Joachim Löw hat bei seiner Kadernominierung für die ersten Länderspiele des Jahres auf große Überraschungen verzichtet, aber die Gelegenheit zur Klarstellung genutzt. Der Bundestrainer wehrte sich gegen die teils verheerende Kritik.
Frankfurt/Main - Frischer Wind durch drei Neulinge, kein "Eiertanz" beim aussortierten Weltmeister-Trio: Bundestrainer Joachim Löw hat bei der mit Spannung erwarteten öffentlichen Kadernominierung auf große Überraschungen für den Start ins neue Länderspieljahr verzichtet. Löw wehrte sich zudem gegen die Kritik an seiner Entscheidung gegen Thomas Müller, Mats Hummels und Jerome Boateng gewehrt.
"Ich finde es befremdend, wenn manche über Respekt und Wertschätzung urteilen, obwohl sie gar nicht beim Gespräch dabei waren. Zeit ist auch kein Indikator für die Qualität eines Gesprächs", sagte Löw bei der Pressekonferenz am Freitag in Frankfurt/Main. Es sei für ihn "das Allerwichtigste" gewesen, den Bayern-Spielern das Aus persönlich mitzuteilen. "Es ist mir emotional wahnsinnig schwergefallen, weil wir den Spielern viel zu verdanken haben." Außerdem habe er mit allen nochmals "in aller Ruhe telefoniert".
Für die Kritik an dem Fakt, dass Löw die Nationalmannschaftskarrieren von Hummels, Müller und Boateng quasi für beendet erklärt hat, zeigte der Bundestrainer ebenfalls kein Verständnis. "Es wäre ein Eiertanz gewesen, Spielern mit 80, 90 oder 100 Länderspielen zu sagen: Mal sehen, was im Juni ist und wie sich die jungen Spieler entwickeln. Solchen Spielern will ich mit Ehrlichkeit begegnen."
Die harte Wahrheit ist: Löw plant für die EM-Qualifikation und die Endrunde 2020 nicht mehr mit dem Trio. Eine mögliche Rückkehr der Spieler, wie zuletzt von Hummels öffentlich angesprochen, schloss Löw so gut wie aus: "Gibt es da so viele offene Fragen? Ich plane ohne sie."
Auch mit WM-Held Mario Götze plant Löw beim Start der EM-Qualifikation am 24. März in Amsterdam gegen Erzrivale Niederlande und vier Tage zuvor im Testspiel in Wolfsburg gegen Serbien (beide 20.45 Uhr/RTL) nicht. "Ich habe registriert, dass Mario Götze in den letzten Wochen sehr gut gespielt hat", sagte Löw, der dennoch andere Spieler nominierte.
Mittelfeldspieler Maximilian Eggestein (22/Werder Bremen) sowie die Abwehrspieler Niklas Stark (23/Hertha BSC) und Lukas Klostermann (22/RB Leipzig) dürfen auf ein Debüt hoffen.
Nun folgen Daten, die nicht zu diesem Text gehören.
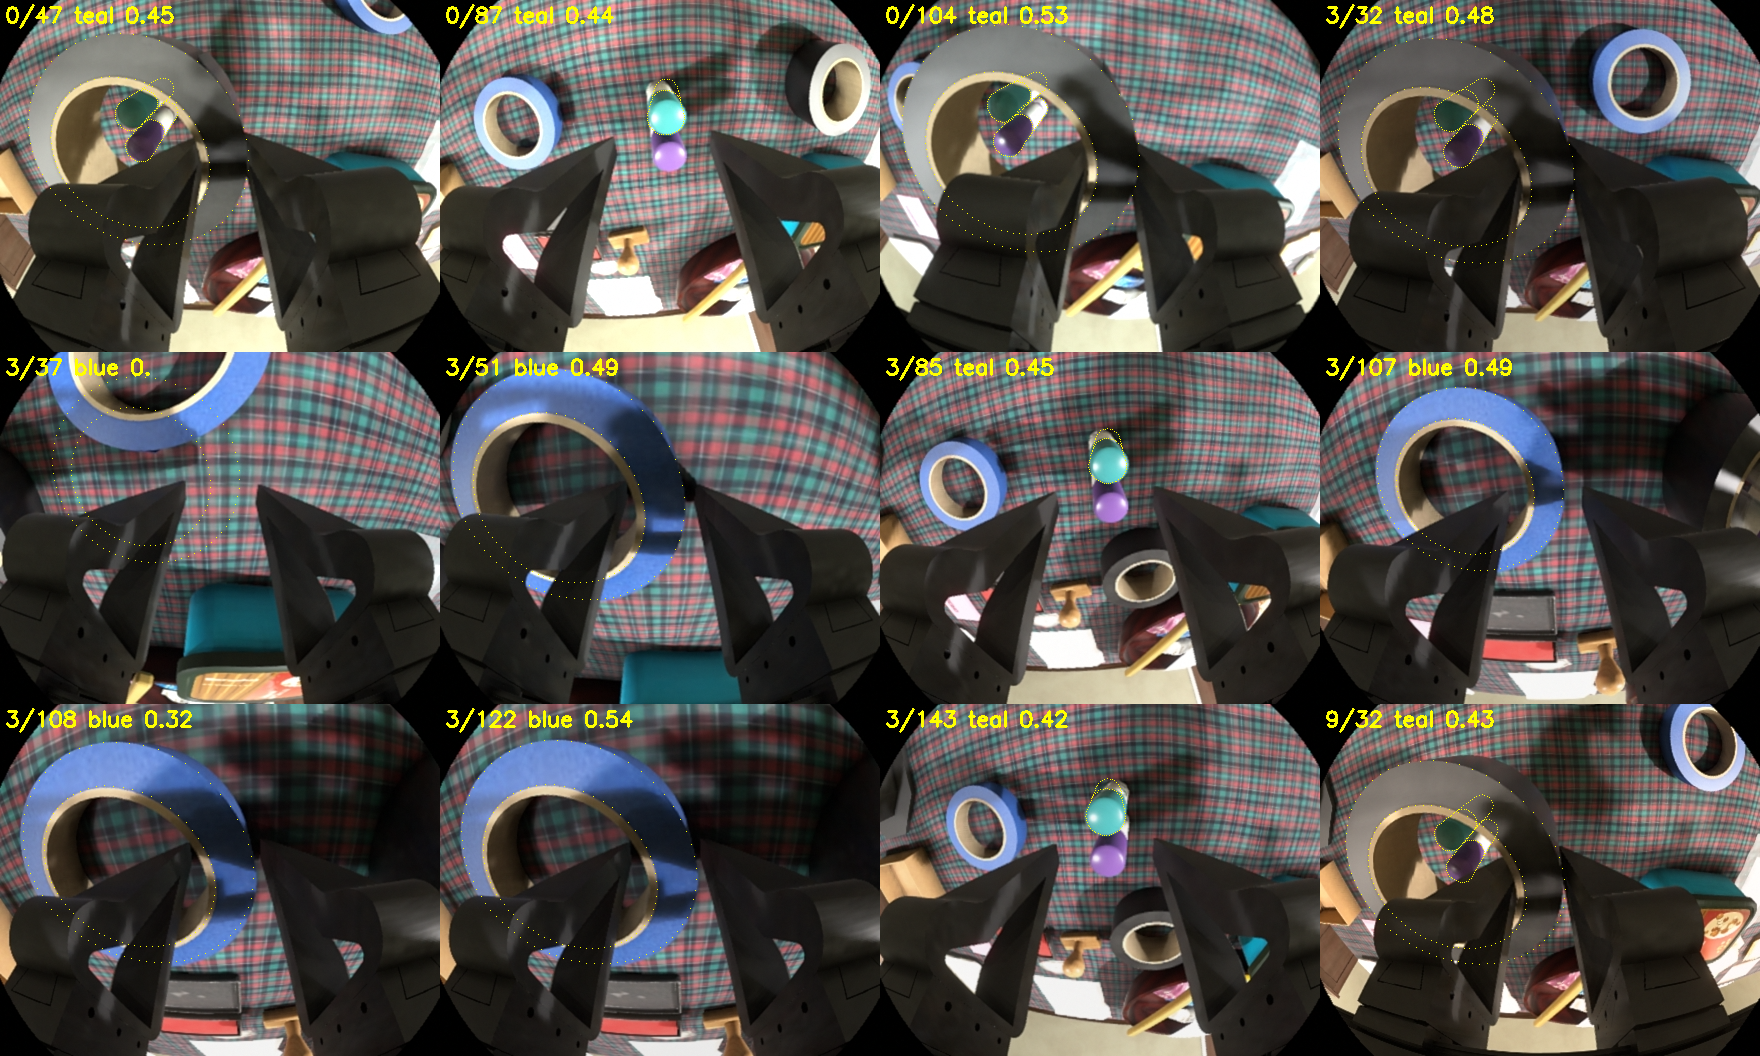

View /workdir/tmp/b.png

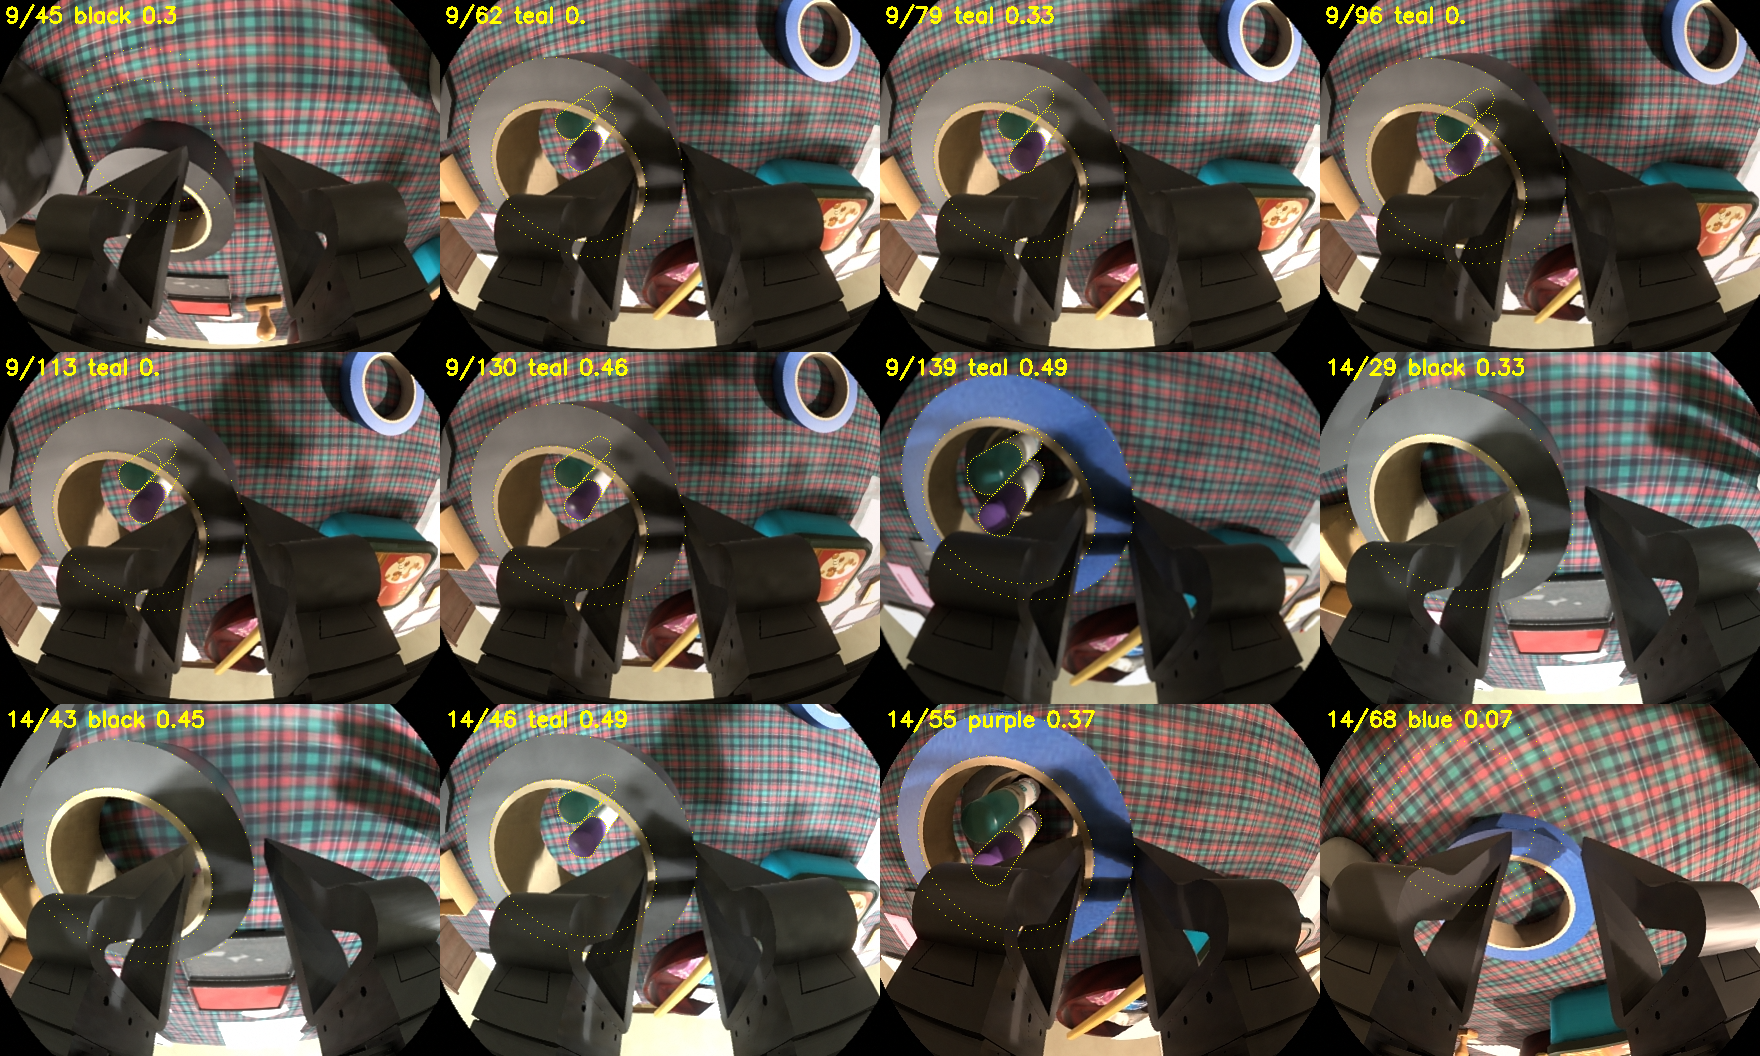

Der Leipziger Marcel Halstenberg, der wegen eines Kreuzbandrisses monatelang ausgefallen war, und Torhüter Marc-Andre ter Stegen (FC Barcelona) kehren zurück. Ter Stegen wird sich (noch) mit der Rolle des Herausforderers von Manuel Neuer begnügen müssen. "Manuel Neuer ist unsere Nummer eins, er ist unser Kapitän", sagte Löw: "Aber er muss seine Leistungen auch bei uns zeigen, das weiß er auch von mir."
Generell unterstrich Löw, dass er den erst spät eingeleiteten Umbruch im Team nach dem Horror-Jahr 2018 mit dem WM-Aus in der Vorrunde und dem Abstieg in der Nations League mit aller Macht fortsetzen will. Die jungen Spieler müssten nun "noch mehr zeigen, dass sie Stammspieler und Führungsspieler sein wollen", und "eine Schippe drauflegen", forderte Löw, der auch auf Jonas Hector vom 1. FC Köln verzichtete.
Die Kritik an Löw dürfte mit dem Auftritt allein nicht verstummen. Auch Matthias Sammer kritisierte die Kommunikation im Fall der Ausbootung von Müller, Hummels und Boateng. Keiner habe "wie ein Depp dastehen" wollen, sagte der Europameister bei Eurosport, "und was ist passiert? Sie stehen im Prinzip alle beschädigt da."